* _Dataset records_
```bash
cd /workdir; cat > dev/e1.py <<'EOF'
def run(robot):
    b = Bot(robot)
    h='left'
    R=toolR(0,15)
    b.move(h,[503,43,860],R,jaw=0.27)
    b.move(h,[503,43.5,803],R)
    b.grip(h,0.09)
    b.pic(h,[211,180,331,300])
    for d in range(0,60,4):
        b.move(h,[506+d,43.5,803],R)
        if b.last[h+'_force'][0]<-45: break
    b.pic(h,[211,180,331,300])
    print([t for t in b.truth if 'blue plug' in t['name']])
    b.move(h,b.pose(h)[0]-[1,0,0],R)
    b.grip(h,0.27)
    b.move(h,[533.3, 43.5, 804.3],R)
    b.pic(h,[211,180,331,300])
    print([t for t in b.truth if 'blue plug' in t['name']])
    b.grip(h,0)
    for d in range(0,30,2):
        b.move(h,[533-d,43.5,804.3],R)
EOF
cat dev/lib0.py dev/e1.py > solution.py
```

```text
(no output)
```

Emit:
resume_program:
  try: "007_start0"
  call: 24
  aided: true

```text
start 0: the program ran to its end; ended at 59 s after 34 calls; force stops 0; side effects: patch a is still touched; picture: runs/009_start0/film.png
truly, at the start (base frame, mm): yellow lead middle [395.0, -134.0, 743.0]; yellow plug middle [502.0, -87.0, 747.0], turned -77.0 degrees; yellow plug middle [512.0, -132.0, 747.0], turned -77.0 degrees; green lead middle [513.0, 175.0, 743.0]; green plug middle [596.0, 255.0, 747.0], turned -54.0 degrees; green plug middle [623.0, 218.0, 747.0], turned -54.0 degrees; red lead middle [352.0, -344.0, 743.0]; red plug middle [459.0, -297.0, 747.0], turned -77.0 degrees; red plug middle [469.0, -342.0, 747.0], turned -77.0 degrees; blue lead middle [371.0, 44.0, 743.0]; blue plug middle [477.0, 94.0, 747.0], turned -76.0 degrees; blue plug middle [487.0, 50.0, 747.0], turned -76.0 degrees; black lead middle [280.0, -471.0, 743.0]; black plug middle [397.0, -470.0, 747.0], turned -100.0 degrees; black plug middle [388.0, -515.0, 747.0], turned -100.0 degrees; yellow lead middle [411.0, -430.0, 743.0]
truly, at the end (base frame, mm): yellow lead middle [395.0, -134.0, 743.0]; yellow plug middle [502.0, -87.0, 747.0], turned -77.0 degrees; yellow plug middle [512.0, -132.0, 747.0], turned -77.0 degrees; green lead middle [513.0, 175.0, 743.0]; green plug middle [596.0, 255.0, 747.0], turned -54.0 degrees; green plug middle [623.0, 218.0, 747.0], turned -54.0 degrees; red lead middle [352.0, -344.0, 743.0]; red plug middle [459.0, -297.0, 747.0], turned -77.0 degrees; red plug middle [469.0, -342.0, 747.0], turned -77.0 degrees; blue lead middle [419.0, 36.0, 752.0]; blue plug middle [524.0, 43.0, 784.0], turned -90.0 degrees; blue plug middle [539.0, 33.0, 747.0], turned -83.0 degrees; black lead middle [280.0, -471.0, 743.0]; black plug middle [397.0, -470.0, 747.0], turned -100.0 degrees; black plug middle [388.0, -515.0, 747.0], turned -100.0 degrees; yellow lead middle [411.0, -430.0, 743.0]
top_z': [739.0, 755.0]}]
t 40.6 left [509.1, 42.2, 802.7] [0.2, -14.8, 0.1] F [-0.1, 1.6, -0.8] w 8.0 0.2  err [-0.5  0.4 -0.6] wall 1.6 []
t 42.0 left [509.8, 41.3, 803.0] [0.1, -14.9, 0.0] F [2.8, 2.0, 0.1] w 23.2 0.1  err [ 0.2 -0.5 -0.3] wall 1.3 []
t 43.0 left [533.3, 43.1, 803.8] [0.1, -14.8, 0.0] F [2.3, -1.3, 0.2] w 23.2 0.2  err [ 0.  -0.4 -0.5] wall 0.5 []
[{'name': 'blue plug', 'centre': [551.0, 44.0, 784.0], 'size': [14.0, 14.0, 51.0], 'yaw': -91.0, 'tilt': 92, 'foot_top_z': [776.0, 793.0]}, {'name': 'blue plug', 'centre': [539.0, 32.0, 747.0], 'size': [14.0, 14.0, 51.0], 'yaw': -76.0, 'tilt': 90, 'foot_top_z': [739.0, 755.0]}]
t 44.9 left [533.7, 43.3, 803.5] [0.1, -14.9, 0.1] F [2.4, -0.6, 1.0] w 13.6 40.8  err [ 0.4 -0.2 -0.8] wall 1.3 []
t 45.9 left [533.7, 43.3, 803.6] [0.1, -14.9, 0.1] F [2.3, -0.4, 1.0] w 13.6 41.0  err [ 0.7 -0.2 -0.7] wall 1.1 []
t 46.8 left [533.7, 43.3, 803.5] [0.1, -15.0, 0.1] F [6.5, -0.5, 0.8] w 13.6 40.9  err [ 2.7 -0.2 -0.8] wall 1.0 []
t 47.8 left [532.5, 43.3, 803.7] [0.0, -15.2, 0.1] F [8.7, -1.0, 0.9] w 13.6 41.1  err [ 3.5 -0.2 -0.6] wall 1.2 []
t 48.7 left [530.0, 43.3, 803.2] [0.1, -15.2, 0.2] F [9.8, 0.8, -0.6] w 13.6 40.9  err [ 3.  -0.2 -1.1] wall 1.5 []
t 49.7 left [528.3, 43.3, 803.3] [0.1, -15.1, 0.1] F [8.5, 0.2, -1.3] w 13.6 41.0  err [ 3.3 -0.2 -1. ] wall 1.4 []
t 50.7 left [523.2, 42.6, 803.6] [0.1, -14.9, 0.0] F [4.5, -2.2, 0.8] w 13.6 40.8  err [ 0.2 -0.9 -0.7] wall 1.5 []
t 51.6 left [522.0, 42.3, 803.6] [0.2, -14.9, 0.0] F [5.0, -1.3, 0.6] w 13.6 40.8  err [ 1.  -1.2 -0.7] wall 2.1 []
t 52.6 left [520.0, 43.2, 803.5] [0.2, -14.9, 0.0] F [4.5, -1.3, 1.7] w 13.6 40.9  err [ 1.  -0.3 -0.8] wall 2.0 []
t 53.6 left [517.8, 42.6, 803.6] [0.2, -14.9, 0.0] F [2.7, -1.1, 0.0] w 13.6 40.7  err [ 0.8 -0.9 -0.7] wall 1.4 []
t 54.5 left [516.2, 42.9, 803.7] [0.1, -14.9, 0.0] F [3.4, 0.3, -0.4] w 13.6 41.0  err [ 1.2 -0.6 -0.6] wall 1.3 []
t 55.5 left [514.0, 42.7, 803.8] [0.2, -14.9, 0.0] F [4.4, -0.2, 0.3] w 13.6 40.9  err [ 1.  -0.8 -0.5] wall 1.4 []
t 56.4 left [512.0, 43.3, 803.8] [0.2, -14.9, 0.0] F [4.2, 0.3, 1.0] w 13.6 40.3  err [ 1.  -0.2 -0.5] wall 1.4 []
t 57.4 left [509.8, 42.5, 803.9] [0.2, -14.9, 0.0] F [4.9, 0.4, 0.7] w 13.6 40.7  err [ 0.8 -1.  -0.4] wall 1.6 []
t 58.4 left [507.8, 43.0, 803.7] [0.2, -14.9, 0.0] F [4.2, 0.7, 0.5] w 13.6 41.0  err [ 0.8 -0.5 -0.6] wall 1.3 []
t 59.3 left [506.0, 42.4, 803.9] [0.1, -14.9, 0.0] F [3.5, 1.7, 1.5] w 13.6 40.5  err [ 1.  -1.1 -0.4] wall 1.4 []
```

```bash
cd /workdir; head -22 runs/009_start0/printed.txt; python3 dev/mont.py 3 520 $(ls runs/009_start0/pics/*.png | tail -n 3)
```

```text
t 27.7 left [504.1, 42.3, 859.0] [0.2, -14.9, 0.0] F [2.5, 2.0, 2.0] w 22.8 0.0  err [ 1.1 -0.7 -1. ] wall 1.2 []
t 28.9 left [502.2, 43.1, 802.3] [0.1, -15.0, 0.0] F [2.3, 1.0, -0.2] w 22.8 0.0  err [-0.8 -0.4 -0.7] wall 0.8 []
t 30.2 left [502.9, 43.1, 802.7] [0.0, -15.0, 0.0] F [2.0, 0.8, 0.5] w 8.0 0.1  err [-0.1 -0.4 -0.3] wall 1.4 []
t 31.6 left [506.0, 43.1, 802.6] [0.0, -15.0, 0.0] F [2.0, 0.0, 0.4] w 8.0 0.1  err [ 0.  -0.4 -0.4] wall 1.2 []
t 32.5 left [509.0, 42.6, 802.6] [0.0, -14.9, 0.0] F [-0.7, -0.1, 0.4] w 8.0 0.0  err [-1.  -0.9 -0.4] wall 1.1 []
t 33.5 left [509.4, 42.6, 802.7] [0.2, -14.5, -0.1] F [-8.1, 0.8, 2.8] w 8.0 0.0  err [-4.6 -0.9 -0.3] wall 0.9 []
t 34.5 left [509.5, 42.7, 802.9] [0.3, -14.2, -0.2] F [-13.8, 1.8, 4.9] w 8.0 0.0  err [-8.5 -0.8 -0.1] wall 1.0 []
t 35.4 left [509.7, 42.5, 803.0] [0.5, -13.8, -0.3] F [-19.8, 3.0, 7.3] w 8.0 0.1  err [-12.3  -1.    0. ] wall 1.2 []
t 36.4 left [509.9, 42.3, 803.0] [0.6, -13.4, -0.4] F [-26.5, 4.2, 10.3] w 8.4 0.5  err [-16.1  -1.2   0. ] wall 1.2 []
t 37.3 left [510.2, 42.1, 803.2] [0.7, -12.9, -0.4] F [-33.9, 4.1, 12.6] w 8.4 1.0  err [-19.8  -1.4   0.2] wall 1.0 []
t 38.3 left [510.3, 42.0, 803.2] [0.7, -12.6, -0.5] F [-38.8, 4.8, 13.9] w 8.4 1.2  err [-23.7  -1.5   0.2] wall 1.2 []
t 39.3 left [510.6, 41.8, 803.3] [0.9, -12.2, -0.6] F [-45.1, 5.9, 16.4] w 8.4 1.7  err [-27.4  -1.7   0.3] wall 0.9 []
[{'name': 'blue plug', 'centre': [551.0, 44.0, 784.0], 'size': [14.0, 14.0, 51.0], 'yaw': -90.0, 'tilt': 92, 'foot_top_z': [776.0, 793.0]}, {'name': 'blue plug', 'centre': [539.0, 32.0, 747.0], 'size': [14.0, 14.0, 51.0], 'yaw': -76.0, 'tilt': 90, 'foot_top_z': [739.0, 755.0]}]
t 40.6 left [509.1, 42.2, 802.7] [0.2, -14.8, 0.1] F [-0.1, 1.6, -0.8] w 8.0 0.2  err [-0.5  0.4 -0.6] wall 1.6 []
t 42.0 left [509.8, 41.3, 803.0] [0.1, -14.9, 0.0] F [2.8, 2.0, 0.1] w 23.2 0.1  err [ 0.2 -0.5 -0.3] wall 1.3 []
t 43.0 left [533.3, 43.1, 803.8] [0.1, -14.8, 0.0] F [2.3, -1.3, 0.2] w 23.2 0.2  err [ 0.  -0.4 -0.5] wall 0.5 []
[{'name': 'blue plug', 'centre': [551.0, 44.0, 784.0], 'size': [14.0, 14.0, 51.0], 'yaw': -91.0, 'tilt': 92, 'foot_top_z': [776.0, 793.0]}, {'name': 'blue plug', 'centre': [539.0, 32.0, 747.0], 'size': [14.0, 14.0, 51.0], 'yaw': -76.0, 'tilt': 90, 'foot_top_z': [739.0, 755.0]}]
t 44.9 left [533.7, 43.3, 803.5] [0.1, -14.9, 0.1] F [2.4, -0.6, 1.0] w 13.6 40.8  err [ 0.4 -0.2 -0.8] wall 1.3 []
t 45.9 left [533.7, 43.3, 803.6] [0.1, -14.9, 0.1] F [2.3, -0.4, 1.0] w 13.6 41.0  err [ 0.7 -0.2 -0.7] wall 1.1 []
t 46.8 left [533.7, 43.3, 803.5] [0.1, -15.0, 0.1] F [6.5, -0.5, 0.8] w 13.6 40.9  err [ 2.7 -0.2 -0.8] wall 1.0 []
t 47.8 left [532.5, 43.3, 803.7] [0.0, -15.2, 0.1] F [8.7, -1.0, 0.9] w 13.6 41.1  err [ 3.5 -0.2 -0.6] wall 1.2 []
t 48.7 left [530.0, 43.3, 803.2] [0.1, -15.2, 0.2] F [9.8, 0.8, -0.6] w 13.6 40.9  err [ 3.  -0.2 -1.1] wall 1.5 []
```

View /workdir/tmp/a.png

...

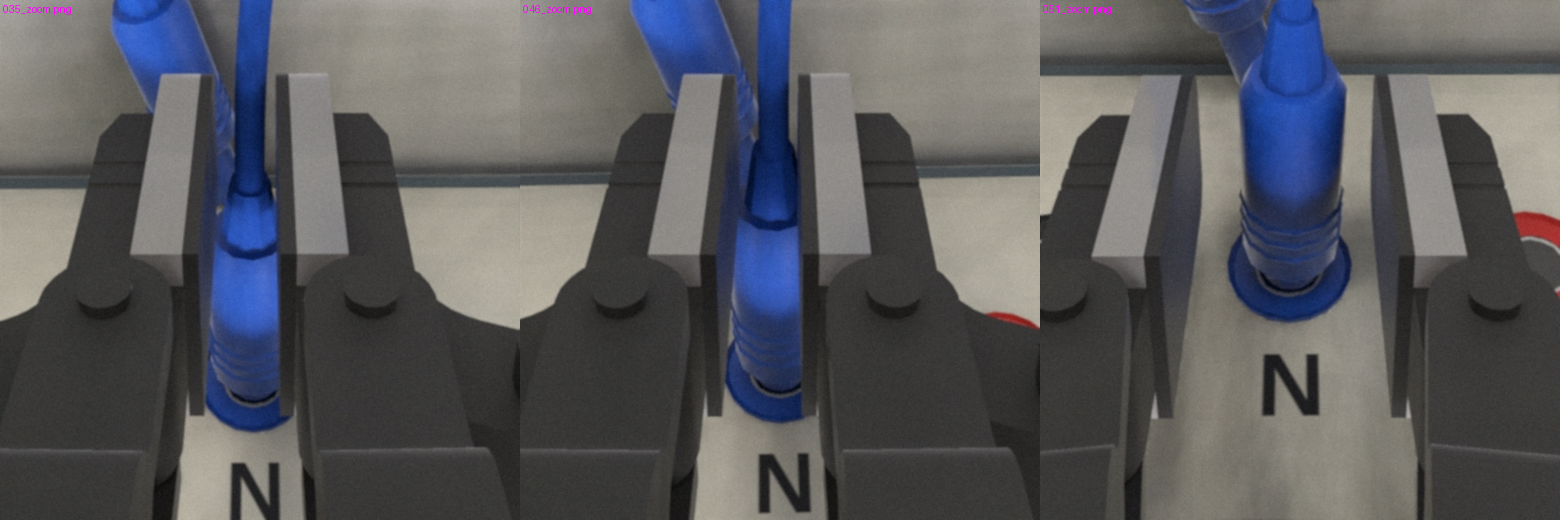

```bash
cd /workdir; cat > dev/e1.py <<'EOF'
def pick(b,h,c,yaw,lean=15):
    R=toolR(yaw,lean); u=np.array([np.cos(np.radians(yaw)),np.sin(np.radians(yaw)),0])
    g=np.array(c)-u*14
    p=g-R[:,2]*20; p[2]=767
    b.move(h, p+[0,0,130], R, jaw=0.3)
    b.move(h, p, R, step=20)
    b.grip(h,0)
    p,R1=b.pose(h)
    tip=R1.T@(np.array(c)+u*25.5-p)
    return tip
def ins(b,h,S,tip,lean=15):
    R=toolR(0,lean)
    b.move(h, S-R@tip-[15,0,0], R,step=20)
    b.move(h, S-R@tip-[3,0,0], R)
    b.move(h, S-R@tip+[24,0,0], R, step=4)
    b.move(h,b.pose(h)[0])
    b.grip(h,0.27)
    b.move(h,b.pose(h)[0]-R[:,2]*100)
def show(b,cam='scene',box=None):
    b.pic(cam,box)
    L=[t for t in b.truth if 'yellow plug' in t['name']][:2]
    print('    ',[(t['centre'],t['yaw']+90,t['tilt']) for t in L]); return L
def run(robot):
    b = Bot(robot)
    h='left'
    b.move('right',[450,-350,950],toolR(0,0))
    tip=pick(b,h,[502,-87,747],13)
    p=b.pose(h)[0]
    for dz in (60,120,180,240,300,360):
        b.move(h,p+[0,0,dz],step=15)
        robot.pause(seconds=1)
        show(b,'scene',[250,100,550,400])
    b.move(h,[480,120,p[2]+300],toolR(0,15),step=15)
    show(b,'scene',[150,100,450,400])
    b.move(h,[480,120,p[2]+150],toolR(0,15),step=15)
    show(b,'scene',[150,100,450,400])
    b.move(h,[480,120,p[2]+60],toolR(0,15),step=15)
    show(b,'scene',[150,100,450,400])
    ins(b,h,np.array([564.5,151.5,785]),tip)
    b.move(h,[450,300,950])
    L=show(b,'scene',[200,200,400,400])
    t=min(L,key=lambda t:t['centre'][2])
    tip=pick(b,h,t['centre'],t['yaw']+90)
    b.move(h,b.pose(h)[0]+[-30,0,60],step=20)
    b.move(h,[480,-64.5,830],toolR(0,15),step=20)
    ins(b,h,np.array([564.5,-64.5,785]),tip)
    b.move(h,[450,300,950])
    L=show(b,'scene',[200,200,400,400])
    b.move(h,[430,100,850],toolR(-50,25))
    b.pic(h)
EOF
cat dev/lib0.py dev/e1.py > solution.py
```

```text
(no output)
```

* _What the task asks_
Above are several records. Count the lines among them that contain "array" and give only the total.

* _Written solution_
5